Well, that was quite a number of years ago and fortunately my commitment to physical perfection has matured into the more sensible and constructive enterprise of ministering to the physical welfare of the public as a chiropractic physician.

This type of childish naivete was in the past, or so I thought, until I received the second edition of Scott Haldeman's Principles and Practice of Chiropractic. It is such a splendid volume that it's the kind of thing that makes you want to share it with others. You want to carry it around and have others look at it and read it.

In 1980, the first edition was presented. With my usual vigor I devoured the text, underlining every word and writing commentary in the margins. Without thinking of all that has transpired in the last 11 years, my first thought was that little more could be added to what had already been written in the first edition. Wrong.

The second edition is bigger in every way; it has to be to accommodate the plethora of new information that is constantly being produced.

The text is divided into four sections and 32 chapters. Section I is concerned with the history, philosophy, and sociology of chiropractic; Section II addresses the physiological and biomechanical principles of the practice of chiropractic; Section III is on spinal analysis and diagnostic methods; and Section IV covers chiropractic care.

As editor, Dr. Haldeman has gathered some of the more erudite authors in the fields of neurology, physiology, biomechanics, and chiropractic and put them in a volume that challenges the possibility of amelioration.

It's impossible to choose any portion of this volume as setting the criteria for the rest. However, the most important aspect to me, personally, is that I find text that addresses the relevance of the somato/visceral reflex to the practice of chiropractic. It's incomprehensible to me that there are some within the profession who are content to be musculoskeletal technicians instead of physicians. They would abrogate the foundation of chiropractic, while the osteopaths promulgate the somato/visceral, viscero/somatic reflex as a basic tenet of their philosophy and practice.

With this in mind, I usually invade a volume with a bias and consequent search for material germane to my interests. This resulted in my reading Chapter 7 on the physiology of nerve compression; Chapter 8 on spinal reflex physiology; Chapter 9 on the clinical investigations of reflex function; Chapter 10 on the systemic effects of spinal lesions; and Chapter 24 on the effectiveness of spinal manipulation and adjustments -- before reading any other parts. Satisfied that the subject of somato/visceral reflexes had been properly covered, I moved with ease through the rest of the text.

To study this book is to delight in the intellect of every chiropractor -- straight, curved, round or square. There is something for us all. It begins by covering the history of spinal manipulation before the emergence of chiropractic and then into the history of chiropractic itself. The chapters on the neurophysiology of spinal pain, the pathophysiology of the intervertebral disc, and Dr. John Triano's fascinating treatise on the interaction of spinal biomechanics and physiology are particularly noteworthy.
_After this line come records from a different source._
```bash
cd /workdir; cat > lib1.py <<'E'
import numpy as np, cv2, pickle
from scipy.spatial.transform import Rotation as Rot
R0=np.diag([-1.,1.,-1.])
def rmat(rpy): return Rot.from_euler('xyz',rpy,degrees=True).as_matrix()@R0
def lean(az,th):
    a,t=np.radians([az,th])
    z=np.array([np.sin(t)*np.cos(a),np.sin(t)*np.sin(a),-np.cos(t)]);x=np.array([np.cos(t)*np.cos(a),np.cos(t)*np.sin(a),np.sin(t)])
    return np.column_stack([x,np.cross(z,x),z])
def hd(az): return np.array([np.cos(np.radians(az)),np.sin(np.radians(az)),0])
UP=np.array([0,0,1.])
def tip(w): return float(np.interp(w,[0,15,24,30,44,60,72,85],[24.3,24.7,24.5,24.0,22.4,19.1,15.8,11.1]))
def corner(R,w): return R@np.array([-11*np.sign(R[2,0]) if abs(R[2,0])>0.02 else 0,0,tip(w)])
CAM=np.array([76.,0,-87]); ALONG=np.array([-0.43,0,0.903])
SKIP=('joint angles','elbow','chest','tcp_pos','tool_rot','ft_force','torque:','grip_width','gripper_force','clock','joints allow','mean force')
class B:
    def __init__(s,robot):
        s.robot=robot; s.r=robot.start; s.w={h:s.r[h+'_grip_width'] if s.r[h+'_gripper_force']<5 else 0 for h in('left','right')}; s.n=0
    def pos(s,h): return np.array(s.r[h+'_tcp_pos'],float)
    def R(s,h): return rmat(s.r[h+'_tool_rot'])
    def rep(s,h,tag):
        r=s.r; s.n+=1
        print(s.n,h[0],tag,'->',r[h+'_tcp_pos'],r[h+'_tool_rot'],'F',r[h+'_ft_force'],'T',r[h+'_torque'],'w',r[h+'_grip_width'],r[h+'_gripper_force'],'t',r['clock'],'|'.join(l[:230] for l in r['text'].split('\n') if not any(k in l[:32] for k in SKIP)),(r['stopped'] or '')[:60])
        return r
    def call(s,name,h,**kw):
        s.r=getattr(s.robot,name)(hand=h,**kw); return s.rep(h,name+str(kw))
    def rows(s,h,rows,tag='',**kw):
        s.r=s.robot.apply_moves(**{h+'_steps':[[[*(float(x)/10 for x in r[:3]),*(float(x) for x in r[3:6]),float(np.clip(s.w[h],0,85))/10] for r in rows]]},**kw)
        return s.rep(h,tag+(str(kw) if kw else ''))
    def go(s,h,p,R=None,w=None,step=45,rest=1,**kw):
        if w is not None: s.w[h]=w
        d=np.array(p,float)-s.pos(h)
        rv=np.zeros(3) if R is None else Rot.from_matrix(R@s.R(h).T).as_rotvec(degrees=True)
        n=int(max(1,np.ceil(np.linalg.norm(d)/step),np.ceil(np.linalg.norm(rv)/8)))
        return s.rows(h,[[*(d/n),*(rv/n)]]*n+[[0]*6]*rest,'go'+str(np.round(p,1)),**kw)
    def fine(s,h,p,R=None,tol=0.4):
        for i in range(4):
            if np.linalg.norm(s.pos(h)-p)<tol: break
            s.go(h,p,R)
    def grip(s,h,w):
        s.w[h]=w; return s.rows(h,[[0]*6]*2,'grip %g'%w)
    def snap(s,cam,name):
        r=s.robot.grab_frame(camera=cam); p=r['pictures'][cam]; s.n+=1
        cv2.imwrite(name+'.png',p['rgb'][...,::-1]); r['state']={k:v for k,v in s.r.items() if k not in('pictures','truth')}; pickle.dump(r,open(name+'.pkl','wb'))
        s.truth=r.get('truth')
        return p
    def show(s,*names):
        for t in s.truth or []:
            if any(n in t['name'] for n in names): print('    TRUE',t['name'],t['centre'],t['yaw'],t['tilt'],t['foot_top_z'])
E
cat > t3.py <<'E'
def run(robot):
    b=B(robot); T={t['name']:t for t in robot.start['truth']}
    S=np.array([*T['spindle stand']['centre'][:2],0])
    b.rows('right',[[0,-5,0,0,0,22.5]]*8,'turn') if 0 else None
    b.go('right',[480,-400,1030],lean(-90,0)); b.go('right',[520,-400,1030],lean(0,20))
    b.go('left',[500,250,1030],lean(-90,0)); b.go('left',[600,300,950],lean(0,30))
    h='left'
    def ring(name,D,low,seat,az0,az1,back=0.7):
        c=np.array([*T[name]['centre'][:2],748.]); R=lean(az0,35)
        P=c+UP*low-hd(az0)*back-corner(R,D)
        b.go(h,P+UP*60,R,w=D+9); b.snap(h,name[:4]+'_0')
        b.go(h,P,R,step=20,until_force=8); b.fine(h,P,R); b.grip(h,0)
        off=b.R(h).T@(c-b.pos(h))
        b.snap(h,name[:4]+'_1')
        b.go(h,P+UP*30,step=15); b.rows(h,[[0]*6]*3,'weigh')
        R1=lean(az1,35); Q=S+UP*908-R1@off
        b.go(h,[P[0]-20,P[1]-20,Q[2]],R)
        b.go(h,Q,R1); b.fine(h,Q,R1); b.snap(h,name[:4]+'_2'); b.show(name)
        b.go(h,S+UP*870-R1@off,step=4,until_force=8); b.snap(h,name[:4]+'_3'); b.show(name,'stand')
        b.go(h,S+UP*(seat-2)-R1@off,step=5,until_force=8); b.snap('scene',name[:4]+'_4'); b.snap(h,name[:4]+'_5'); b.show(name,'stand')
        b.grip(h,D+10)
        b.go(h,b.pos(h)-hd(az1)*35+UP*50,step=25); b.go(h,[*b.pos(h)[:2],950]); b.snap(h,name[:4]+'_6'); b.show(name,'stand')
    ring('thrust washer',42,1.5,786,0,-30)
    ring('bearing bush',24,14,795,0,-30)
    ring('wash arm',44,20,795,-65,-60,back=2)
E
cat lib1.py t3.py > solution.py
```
Everything seems to be in the book -- Dr. L. John Faye on motion palpation; Dr. William Meeker on soft tissue and non-force techniques; chapters on radiology; high velocity thrust adjustments; examination procedures; complications of manipulation therapy; instrumentation; anatomy; and philosophy. There's something for all of us -- all integrated with incomparable illustrations, graphs, and production values that make this a creation of extraordinary value.

"All" should mean not only chiropractors but the other healing disciplines. By all means get a copy for yourself, but get others for the cooperative neurologist, medical orthopedist, or for any professional whom you might feel should learn more about what we do and why. The publication of Principles and Practice of Chiropractic is an event the chiropractic profession can be proud of and be shared with others for the benefit of the reader and the patients we all endeavor to serve.